Throughout his life, Brother Keylor extended solidarity where it was needed, including taking action against racist police murders and fascist terror, defending abortion clinics, and supporting survivors of psychiatric abuse. He witnessed psychiatric torture while working at the notorious Stockton State Hospital in 1949-51. He also witnessed members of his family become victims of electroshock and forced drugging. Having grown up in Appalachia, he has always been an environmentalist, and in recent years helped shut down a Monsanto facility in Davis in 2012, as well as fighting pesticide use and deforestation in the East Bay.

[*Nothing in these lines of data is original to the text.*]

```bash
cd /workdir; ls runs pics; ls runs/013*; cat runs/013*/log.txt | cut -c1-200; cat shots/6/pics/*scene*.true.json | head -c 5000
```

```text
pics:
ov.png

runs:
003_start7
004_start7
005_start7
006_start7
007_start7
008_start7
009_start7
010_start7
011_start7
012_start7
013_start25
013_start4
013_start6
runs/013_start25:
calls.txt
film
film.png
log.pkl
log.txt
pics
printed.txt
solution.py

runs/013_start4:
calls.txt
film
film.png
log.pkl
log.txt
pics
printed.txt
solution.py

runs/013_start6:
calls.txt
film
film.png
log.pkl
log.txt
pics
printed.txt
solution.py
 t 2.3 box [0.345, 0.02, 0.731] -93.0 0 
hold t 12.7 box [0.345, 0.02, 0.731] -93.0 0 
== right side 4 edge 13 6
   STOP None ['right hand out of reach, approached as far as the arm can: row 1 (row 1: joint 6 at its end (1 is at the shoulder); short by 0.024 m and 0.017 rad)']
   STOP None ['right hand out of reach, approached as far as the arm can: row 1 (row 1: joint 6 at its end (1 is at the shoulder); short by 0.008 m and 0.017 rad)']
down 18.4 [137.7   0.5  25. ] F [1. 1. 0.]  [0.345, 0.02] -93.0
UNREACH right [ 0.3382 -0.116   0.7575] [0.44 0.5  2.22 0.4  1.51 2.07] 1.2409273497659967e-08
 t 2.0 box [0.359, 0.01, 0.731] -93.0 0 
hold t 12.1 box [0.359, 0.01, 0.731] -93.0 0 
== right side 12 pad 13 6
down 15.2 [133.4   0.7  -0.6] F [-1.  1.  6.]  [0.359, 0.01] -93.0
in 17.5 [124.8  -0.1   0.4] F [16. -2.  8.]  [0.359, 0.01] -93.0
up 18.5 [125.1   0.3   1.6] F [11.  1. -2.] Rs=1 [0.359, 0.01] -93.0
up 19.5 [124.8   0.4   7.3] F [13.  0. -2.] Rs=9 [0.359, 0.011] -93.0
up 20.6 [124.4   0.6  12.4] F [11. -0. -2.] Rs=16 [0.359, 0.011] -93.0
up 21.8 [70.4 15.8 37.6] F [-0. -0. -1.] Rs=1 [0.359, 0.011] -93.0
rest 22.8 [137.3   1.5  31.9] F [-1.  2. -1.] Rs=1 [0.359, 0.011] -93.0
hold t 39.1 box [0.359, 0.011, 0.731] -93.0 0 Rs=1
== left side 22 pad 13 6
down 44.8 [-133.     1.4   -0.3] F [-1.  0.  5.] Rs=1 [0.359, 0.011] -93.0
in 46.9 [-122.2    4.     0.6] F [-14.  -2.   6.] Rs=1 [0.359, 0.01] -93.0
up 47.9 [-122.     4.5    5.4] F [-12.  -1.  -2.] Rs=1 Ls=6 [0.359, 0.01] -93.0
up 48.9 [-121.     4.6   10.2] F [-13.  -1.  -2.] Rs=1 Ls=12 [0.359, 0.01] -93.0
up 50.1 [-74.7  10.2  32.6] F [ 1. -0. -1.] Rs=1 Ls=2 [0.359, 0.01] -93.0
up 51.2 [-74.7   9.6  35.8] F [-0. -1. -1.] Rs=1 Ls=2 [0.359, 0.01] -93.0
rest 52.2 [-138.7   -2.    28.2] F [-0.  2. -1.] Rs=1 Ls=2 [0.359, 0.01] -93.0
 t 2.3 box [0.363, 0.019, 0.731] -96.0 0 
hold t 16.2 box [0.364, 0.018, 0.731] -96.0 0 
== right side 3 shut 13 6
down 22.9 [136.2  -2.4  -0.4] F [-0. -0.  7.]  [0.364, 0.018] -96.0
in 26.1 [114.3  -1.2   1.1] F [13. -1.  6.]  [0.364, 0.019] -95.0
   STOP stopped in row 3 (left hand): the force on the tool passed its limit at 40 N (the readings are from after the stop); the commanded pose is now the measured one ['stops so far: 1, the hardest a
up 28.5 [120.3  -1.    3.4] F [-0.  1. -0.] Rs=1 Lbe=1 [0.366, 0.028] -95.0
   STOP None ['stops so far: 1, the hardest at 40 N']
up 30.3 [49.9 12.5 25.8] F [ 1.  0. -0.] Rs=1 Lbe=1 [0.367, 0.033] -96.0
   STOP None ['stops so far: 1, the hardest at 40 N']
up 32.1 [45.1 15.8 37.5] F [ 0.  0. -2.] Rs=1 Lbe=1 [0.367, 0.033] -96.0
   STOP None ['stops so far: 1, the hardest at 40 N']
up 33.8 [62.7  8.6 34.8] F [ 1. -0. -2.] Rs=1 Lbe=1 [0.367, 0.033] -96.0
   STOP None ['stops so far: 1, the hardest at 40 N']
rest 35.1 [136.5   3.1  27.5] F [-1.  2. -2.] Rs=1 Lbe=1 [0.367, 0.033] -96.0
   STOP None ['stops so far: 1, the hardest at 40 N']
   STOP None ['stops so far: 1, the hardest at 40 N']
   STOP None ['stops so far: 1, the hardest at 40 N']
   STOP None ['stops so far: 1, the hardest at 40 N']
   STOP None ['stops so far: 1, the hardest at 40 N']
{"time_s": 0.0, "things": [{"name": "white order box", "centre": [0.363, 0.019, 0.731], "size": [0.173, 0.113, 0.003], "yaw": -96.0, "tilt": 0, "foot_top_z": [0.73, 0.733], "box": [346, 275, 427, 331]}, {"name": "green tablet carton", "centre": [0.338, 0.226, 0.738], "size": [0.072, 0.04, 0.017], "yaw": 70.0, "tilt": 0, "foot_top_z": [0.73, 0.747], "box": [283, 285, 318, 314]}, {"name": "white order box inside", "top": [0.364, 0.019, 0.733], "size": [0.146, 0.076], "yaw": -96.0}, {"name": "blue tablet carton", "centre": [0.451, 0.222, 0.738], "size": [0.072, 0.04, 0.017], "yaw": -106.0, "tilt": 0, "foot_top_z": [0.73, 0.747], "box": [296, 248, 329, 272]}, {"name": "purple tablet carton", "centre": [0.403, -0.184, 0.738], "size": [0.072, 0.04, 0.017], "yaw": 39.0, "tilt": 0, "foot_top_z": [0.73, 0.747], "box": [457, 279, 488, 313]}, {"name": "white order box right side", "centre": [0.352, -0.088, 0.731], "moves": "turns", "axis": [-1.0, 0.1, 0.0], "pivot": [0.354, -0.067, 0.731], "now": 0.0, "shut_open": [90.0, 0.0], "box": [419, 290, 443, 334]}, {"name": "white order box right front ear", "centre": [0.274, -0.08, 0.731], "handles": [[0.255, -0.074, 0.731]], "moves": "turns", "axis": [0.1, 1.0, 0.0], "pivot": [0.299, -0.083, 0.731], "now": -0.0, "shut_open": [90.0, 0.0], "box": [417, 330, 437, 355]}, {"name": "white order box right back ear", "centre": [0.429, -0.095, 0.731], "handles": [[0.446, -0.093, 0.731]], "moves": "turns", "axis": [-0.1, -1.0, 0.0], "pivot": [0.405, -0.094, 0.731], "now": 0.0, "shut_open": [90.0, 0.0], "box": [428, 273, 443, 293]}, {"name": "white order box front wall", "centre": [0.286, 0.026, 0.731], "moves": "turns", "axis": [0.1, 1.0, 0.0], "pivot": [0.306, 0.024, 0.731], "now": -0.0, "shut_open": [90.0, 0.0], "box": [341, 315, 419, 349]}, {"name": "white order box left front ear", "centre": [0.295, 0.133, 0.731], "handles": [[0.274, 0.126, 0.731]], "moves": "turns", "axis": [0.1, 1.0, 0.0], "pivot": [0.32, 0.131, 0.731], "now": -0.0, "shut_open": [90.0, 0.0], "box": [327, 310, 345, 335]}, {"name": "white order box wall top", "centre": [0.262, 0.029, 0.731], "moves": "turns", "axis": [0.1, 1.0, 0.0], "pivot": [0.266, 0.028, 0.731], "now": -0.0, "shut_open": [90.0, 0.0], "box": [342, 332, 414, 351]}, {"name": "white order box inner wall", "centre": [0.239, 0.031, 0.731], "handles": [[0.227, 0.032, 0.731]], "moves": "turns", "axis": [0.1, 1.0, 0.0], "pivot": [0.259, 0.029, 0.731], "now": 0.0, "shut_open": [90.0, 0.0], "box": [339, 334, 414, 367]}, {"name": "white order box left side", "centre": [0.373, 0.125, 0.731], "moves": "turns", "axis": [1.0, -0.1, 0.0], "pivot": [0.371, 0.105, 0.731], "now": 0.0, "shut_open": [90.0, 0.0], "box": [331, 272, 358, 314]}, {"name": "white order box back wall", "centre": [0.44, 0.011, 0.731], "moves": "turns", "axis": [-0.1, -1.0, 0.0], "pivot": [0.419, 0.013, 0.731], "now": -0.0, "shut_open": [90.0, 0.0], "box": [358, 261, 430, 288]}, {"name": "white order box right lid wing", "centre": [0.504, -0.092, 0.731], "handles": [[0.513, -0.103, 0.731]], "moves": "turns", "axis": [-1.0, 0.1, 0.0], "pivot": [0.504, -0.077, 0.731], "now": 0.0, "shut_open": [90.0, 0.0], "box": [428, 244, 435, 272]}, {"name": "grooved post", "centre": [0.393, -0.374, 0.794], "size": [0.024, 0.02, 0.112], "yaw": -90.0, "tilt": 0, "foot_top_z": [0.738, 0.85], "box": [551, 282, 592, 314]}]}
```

Brother Keylor used his experience and insights to help organize picketing and marches during the PMA lockout in 2002; and in 2010 and 2014, to protest Israel’s massacre of Palestinians in Gaza, he used his experience to help organize successful pickets against Israeli ZIM Lines container ships.

In 2015, as he was approaching 90, he took part in Local 10’s protest at the APL terminal and later in downtown Oakland to protest racist police killings; and in August 2017 he supported Local 10’s anti-fascist action in San Francisco. The following day he participated in the anti-fascist demonstration in Berkeley. Brother Keylor had done this before: in 1980, the Militant Caucus called for a mass mobilization to stop the American Nazi Party from holding a rally at San Francisco Civic Center. Like Local 10’s call in 2017, the mobilization in 1980 succeeded in stopping the fascists.

In light of his contributions to the international labor movement, Local 10 voted the following resolution to honor Brother Keylor for his years of service to the working class and the oppressed:

"Therefore it is fitting for Local 10 to honor our oldest living veteran of these ILWU struggles, Howard Keylor (#20447), with a plaque and an event on his 93rd birthday in December in the Henry Schmidt room honoring his contributions to the workers movement in the best tradition of the ILWU."